First, despite rejecting his offering, God visits Cain – not Abel (at least as far as we are told). This was an indication that God cared about Cain - probably more than He cared about Abel, and the continued protection Cain received from God even after killing his brother is evidence of this. And then God says something powerful to Cain – If you do what is right, will you not be accepted?. God’s acceptance was not about who He preferred; it was about what Cain did. God’s acceptance was and is not based on situation or circumstance but based on our actions – the way we respond to those circumstances.


To draw a parallel, Christ in Matthew 25 vs. 14 – 29, describes an unprofitable servant in the parable of talents. The unprofitable servant – who received one Talent, refused to acknowledge his responsibility but focused on the perceived unfairness of the situation and his master. The second servant who received two talents serves as a contrast to the unprofitable servant. While he may have had reasons to be unproductive and unprofitable: he received considerably less talents than the first servant who got five talents, and had the same ‘hard’ master – in the words of the unprofitable servant, he chose to trade his talent and deliver results. He could not come up with results as grand as the first servant, because he had not been given as many talents to generate those results. But he made the best of his circumstance and delivered as well as he could. He did what was good, and he was accepted as well as rewarded. Interestingly, his reward was the same as the one who delivered 5 talents. The test was not about the talents, it was using the time they had to do the best they could.

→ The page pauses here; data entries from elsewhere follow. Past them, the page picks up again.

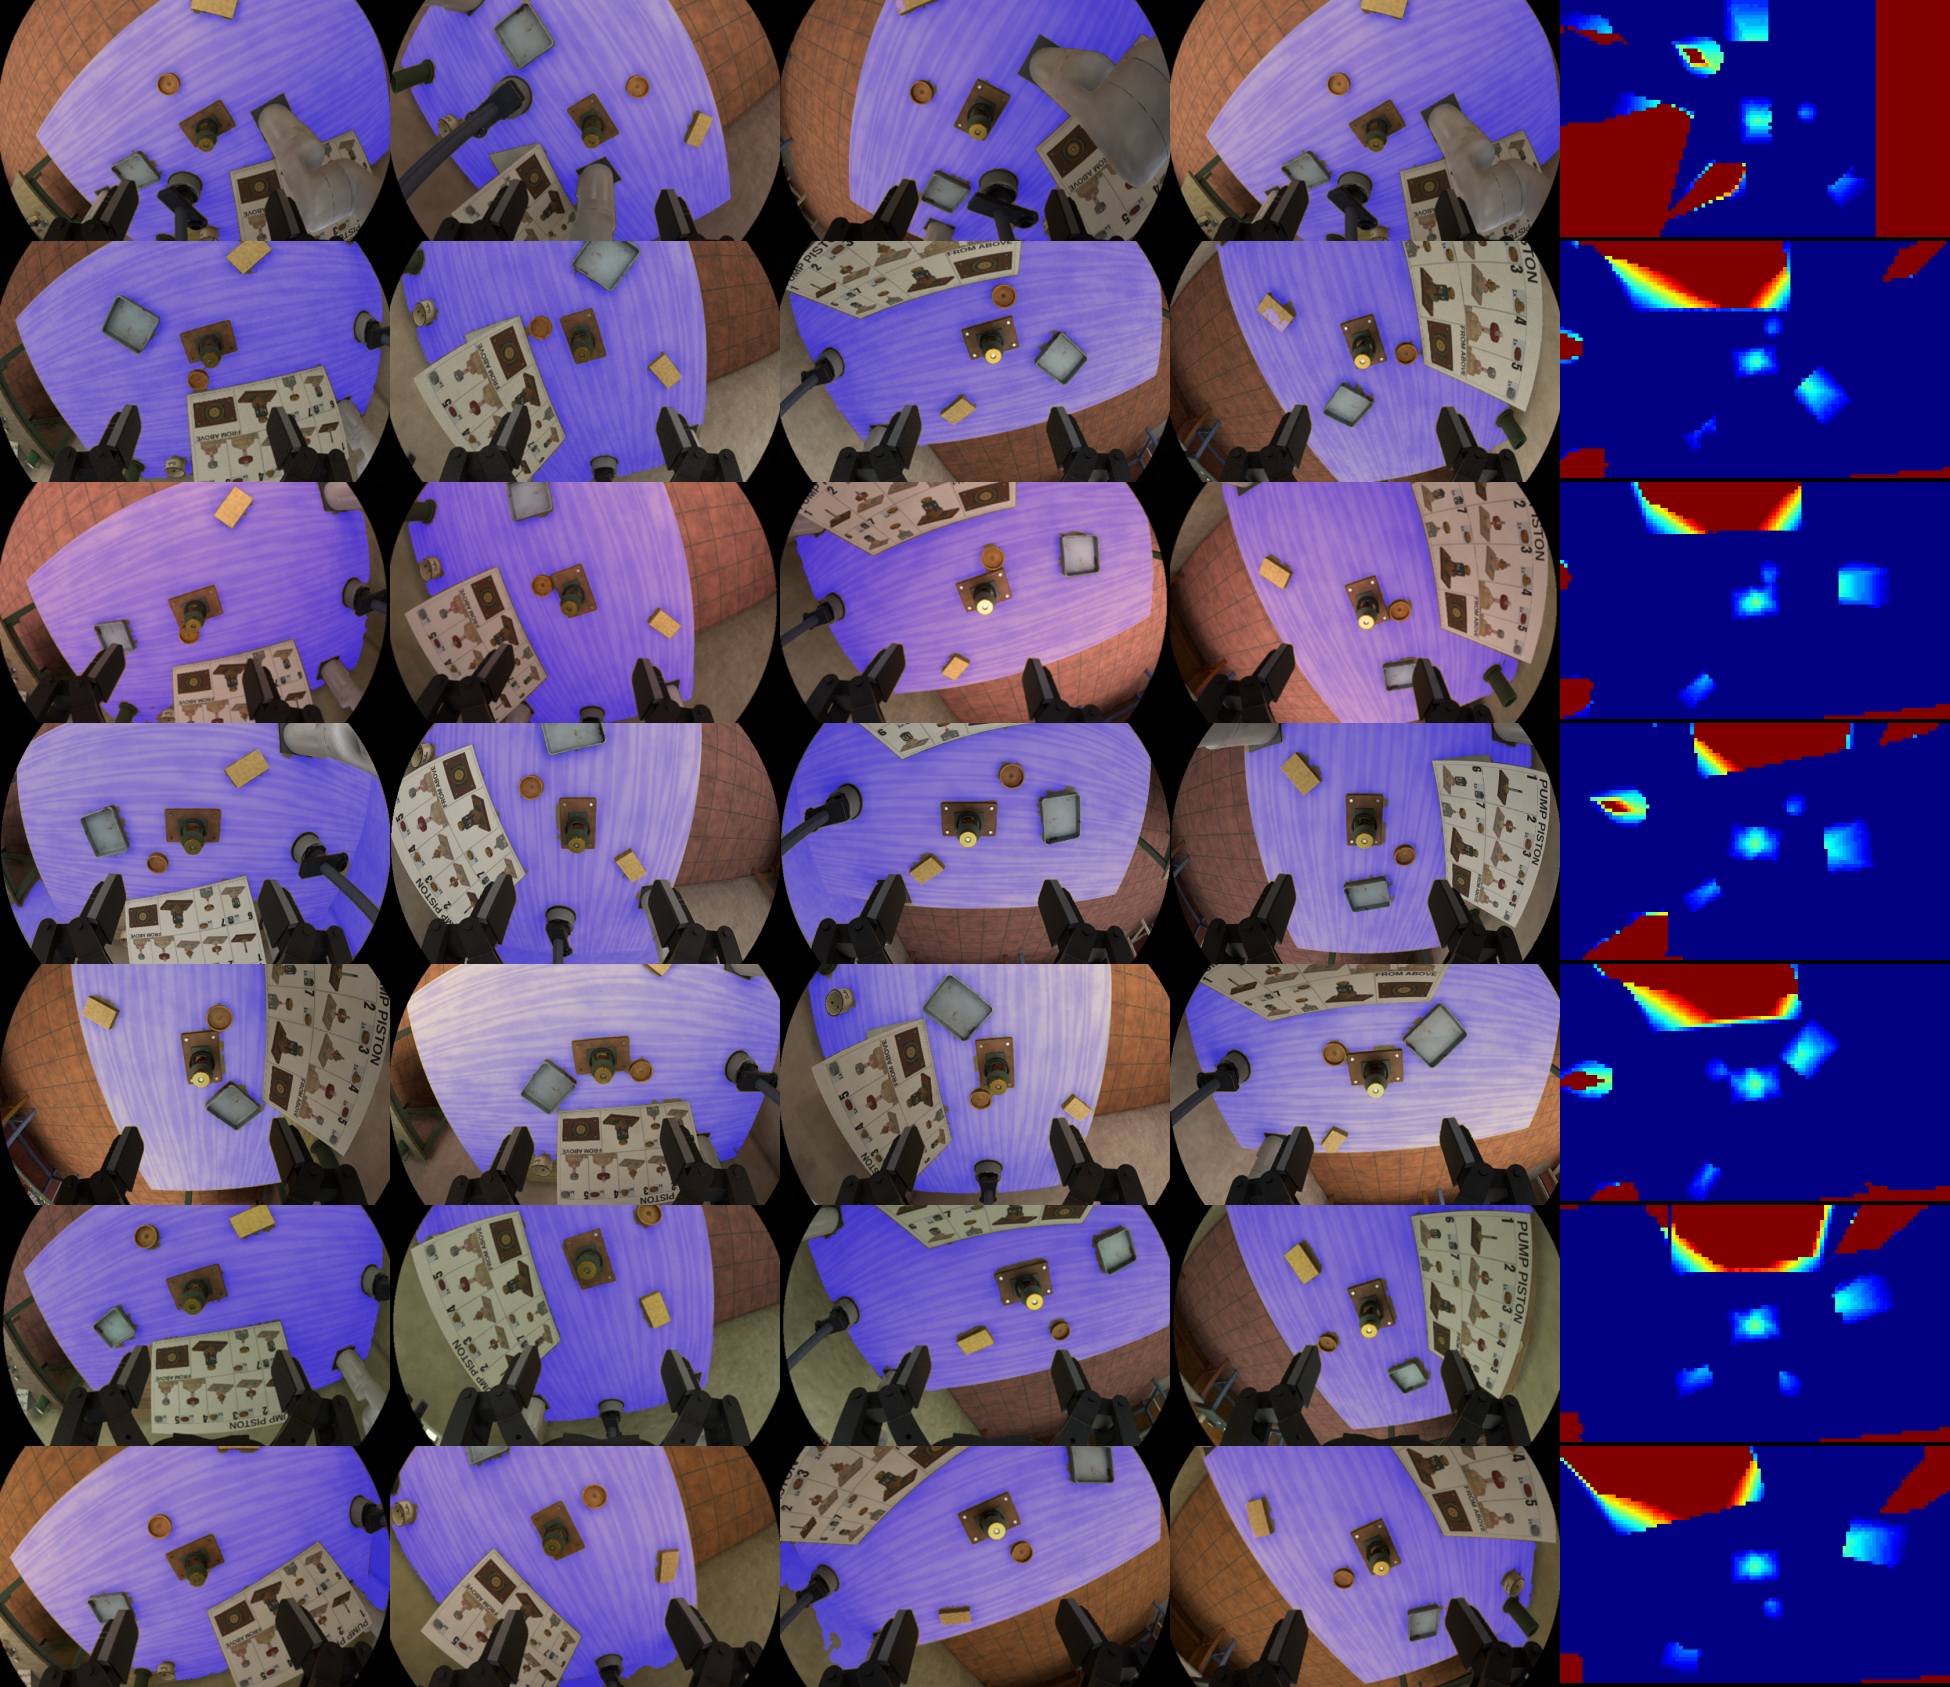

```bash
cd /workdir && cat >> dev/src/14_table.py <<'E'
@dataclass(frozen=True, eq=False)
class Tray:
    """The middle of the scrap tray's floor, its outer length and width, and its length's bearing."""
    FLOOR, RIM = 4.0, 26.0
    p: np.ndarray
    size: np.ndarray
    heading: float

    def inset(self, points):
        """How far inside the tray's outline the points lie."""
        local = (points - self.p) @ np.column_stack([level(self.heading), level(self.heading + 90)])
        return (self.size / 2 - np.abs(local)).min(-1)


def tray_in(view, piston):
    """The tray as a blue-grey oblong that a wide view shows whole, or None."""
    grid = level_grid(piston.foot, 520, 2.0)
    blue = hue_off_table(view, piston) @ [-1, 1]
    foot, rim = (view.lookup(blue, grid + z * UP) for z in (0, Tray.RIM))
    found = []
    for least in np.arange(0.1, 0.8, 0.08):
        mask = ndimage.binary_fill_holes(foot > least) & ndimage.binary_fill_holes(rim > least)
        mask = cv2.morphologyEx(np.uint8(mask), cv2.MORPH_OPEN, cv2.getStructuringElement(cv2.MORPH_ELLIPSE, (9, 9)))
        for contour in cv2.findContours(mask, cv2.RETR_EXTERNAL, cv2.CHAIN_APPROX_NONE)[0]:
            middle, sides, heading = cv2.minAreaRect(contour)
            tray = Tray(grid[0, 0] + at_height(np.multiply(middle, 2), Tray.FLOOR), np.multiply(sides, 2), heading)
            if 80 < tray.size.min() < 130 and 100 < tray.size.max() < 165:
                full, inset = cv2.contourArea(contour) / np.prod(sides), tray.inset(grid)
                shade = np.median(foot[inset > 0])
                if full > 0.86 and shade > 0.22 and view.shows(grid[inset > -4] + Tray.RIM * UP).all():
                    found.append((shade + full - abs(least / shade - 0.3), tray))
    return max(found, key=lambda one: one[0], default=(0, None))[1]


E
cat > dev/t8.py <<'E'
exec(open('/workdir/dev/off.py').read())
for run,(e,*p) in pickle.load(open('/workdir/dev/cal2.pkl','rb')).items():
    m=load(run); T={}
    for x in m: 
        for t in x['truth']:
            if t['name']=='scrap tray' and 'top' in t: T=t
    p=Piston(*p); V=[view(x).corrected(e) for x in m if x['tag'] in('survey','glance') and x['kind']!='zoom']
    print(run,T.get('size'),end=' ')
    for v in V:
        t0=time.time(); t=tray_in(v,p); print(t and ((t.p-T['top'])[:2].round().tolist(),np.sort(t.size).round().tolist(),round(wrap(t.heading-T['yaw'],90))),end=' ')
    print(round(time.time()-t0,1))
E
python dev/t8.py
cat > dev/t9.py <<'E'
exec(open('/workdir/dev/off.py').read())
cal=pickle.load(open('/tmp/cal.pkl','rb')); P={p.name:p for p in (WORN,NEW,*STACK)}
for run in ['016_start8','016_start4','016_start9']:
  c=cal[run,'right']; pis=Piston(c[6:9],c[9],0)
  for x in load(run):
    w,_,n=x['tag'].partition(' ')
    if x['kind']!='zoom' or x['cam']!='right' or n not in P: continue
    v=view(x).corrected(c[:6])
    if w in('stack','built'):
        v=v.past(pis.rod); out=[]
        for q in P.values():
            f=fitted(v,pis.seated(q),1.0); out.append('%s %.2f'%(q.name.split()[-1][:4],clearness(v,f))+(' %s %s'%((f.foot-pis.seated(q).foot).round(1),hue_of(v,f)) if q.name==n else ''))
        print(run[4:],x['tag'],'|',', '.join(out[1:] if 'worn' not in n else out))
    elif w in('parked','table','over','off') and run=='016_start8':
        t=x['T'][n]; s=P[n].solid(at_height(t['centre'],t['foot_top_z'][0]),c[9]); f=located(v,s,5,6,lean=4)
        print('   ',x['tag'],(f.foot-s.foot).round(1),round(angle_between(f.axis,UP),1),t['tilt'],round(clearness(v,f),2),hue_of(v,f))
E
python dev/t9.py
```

This can be instructive for us today, many of us have a list of the things we wish we had – those things that, if we had, we would become more productive in our personal lives and for the kingdom (on earth). The lesson here is, everyone can be accepted and rewarded – regardless of our circumstances but based on our actions.

One more lesson….

It says a lot about the attitude of Cain, that while he was upset that his sacrifice was rejected by God, the same God visits him and he says not a word, nor does he even bother to listen to what God has to say. Cain never really cared about the acceptance or rejection from God, he only wanted to be better than his brother. Envy was what drove him to anger and not the love of God. Therefore, the second part of God’s warning is so instructive:


“But if you do not do what is right, sin is crouching at your door; it desires to have you, but you must rule over it”


Living irresponsibly, to be driven and to act under the wrong motivation – obvious sin or no, eventually leads us to being dominated by sin. What drives you matters as much as what you do. What drives you, eventually determines what you do.


Tips to live a profitable Life (not exhaustive):


  1. Matthew 6:33 Seek God. Drop envy, every man’s journey is different. I Timothy 6 v. 6 – 10, our desires, not our circumstances are the biggest determinants of whether we become slaves to sin or not.

  2. Whatever you have is enough to be productive with. 2 Kings 4 vs. 1 – 7. No one has nothing. Nothing has no value. If you have anything, energy and time, that is of value to someone else, then you have something. Start small, build up.

  3. Matthew 7:7 Speak up and seek advice. One of the sad things about Cain’s story is that he said nothing to God until it was too late. Remember, God does not respond to our tears, He responds to our requests backed by faith. Speaking to God, knowing that He hears makes a difference.

  4. Be diligent. The instruction to do good has two parts, we have focused on the good but there is also the truth that we must ‘do’ to get a reward.